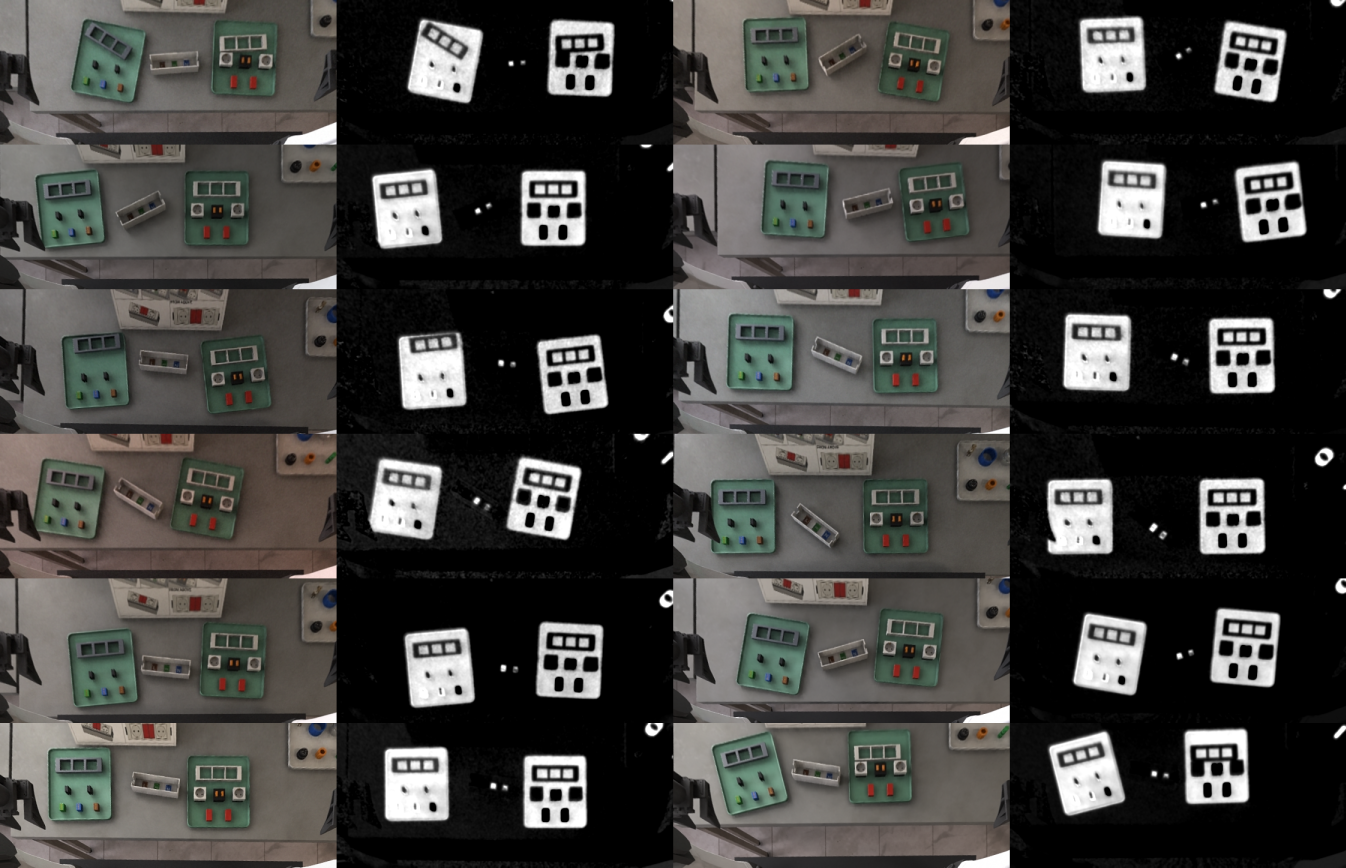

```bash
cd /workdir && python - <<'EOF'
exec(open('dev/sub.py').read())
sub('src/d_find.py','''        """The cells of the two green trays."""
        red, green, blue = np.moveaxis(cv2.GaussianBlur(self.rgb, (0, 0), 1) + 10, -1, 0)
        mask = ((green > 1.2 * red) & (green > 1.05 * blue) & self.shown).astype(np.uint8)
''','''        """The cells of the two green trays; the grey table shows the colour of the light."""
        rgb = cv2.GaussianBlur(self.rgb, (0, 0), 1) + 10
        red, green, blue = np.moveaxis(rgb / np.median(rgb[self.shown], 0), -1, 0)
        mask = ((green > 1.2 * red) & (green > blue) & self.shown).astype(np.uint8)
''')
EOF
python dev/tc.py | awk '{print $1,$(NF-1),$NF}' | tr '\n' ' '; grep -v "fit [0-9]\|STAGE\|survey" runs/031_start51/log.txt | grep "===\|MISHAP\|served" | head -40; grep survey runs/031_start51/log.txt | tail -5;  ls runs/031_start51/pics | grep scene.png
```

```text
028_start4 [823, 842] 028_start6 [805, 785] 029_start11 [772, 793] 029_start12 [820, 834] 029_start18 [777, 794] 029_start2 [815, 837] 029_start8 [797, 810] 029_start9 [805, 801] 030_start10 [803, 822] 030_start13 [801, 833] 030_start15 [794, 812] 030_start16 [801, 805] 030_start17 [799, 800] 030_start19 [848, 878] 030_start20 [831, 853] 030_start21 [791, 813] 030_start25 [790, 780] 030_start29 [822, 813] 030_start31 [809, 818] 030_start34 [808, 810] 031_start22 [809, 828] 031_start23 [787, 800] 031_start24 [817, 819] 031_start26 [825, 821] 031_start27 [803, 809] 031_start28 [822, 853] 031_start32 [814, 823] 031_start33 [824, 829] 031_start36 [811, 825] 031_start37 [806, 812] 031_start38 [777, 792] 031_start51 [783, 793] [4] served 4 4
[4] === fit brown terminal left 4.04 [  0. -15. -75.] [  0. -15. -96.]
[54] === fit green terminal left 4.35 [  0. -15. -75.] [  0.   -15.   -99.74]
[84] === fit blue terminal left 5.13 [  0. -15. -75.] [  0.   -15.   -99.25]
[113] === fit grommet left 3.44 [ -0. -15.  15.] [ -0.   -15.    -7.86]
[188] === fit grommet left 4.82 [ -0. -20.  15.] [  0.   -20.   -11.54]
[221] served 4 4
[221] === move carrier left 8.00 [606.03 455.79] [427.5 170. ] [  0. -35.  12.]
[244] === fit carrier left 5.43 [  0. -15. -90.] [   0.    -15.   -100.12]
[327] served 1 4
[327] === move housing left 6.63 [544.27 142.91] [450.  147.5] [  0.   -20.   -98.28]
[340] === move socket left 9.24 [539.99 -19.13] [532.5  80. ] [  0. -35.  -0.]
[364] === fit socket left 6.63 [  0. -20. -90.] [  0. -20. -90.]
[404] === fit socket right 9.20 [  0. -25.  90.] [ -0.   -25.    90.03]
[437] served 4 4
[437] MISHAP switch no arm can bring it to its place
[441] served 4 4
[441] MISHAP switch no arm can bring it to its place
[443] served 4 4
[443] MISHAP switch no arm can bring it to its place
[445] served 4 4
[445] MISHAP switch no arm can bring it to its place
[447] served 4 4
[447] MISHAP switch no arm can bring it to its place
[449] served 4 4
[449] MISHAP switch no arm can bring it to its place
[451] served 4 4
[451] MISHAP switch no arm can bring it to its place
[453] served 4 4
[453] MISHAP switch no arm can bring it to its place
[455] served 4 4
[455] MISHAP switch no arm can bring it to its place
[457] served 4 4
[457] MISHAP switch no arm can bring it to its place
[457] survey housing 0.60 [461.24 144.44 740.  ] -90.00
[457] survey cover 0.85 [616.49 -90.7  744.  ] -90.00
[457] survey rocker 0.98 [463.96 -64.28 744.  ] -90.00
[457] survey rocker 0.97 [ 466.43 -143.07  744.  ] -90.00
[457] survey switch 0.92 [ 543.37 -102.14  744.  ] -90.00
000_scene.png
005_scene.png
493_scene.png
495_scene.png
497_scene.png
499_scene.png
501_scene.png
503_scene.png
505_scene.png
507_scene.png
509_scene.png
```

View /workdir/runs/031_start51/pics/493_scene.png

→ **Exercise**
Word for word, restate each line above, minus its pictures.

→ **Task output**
```bash
cd /workdir && python - <<'EOF'
exec(open('dev/sub.py').read())
sub('src/d_find.py','''        """The cells of the two green trays."""
        red, green, blue = np.moveaxis(cv2.GaussianBlur(self.rgb, (0, 0), 1) + 10, -1, 0)
        mask = ((green > 1.2 * red) & (green > 1.05 * blue) & self.shown).astype(np.uint8)
''','''        """The cells of the two green trays; the grey table shows the colour of the light."""
        rgb = cv2.GaussianBlur(self.rgb, (0, 0), 1) + 10
        red, green, blue = np.moveaxis(rgb / np.median(rgb[self.shown], 0), -1, 0)
        mask = ((green > 1.2 * red) & (green > blue) & self.shown).astype(np.uint8)
''')
EOF
python dev/tc.py | awk '{print $1,$(NF-1),$NF}' | tr '\n' ' '; grep -v "fit [0-9]\|STAGE\|survey" runs/031_start51/log.txt | grep "===\|MISHAP\|served" | head -40; grep survey runs/031_start51/log.txt | tail -5;  ls runs/031_start51/pics | grep scene.png
```

```text
028_start4 [823, 842] 028_start6 [805, 785] 029_start11 [772, 793] 029_start12 [820, 834] 029_start18 [777, 794] 029_start2 [815, 837] 029_start8 [797, 810] 029_start9 [805, 801] 030_start10 [803, 822] 030_start13 [801, 833] 030_start15 [794, 812] 030_start16 [801, 805] 030_start17 [799, 800] 030_start19 [848, 878] 030_start20 [831, 853] 030_start21 [791, 813] 030_start25 [790, 780] 030_start29 [822, 813] 030_start31 [809, 818] 030_start34 [808, 810] 031_start22 [809, 828] 031_start23 [787, 800] 031_start24 [817, 819] 031_start26 [825, 821] 031_start27 [803, 809] 031_start28 [822, 853] 031_start32 [814, 823] 031_start33 [824, 829] 031_start36 [811, 825] 031_start37 [806, 812] 031_start38 [777, 792] 031_start51 [783, 793] [4] served 4 4
[4] === fit brown terminal left 4.04 [  0. -15. -75.] [  0. -15. -96.]
[54] === fit green terminal left 4.35 [  0. -15. -75.] [  0.   -15.   -99.74]
[84] === fit blue terminal left 5.13 [  0. -15. -75.] [  0.   -15.   -99.25]
[113] === fit grommet left 3.44 [ -0. -15.  15.] [ -0.   -15.    -7.86]
[188] === fit grommet left 4.82 [ -0. -20.  15.] [  0.   -20.   -11.54]
[221] served 4 4
[221] === move carrier left 8.00 [606.03 455.79] [427.5 170. ] [  0. -35.  12.]
[244] === fit carrier left 5.43 [  0. -15. -90.] [   0.    -15.   -100.12]
[327] served 1 4
[327] === move housing left 6.63 [544.27 142.91] [450.  147.5] [  0.   -20.   -98.28]
[340] === move socket left 9.24 [539.99 -19.13] [532.5  80. ] [  0. -35.  -0.]
[364] === fit socket left 6.63 [  0. -20. -90.] [  0. -20. -90.]
[404] === fit socket right 9.20 [  0. -25.  90.] [ -0.   -25.    90.03]
[437] served 4 4
[437] MISHAP switch no arm can bring it to its place
[441] served 4 4
[441] MISHAP switch no arm can bring it to its place
[443] served 4 4
[443] MISHAP switch no arm can bring it to its place
[445] served 4 4
[445] MISHAP switch no arm can bring it to its place
[447] served 4 4
[447] MISHAP switch no arm can bring it to its place
[449] served 4 4
[449] MISHAP switch no arm can bring it to its place
[451] served 4 4
[451] MISHAP switch no arm can bring it to its place
[453] served 4 4
[453] MISHAP switch no arm can bring it to its place
[455] served 4 4
[455] MISHAP switch no arm can bring it to its place
[457] served 4 4
[457] MISHAP switch no arm can bring it to its place
[457] survey housing 0.60 [461.24 144.44 740.  ] -90.00
[457] survey cover 0.85 [616.49 -90.7  744.  ] -90.00
[457] survey rocker 0.98 [463.96 -64.28 744.  ] -90.00
[457] survey rocker 0.97 [ 466.43 -143.07  744.  ] -90.00
[457] survey switch 0.92 [ 543.37 -102.14  744.  ] -90.00
000_scene.png
005_scene.png
493_scene.png
495_scene.png
497_scene.png
499_scene.png
501_scene.png
503_scene.png
505_scene.png
507_scene.png
509_scene.png
```

View /workdir/runs/031_start51/pics/493_scene.png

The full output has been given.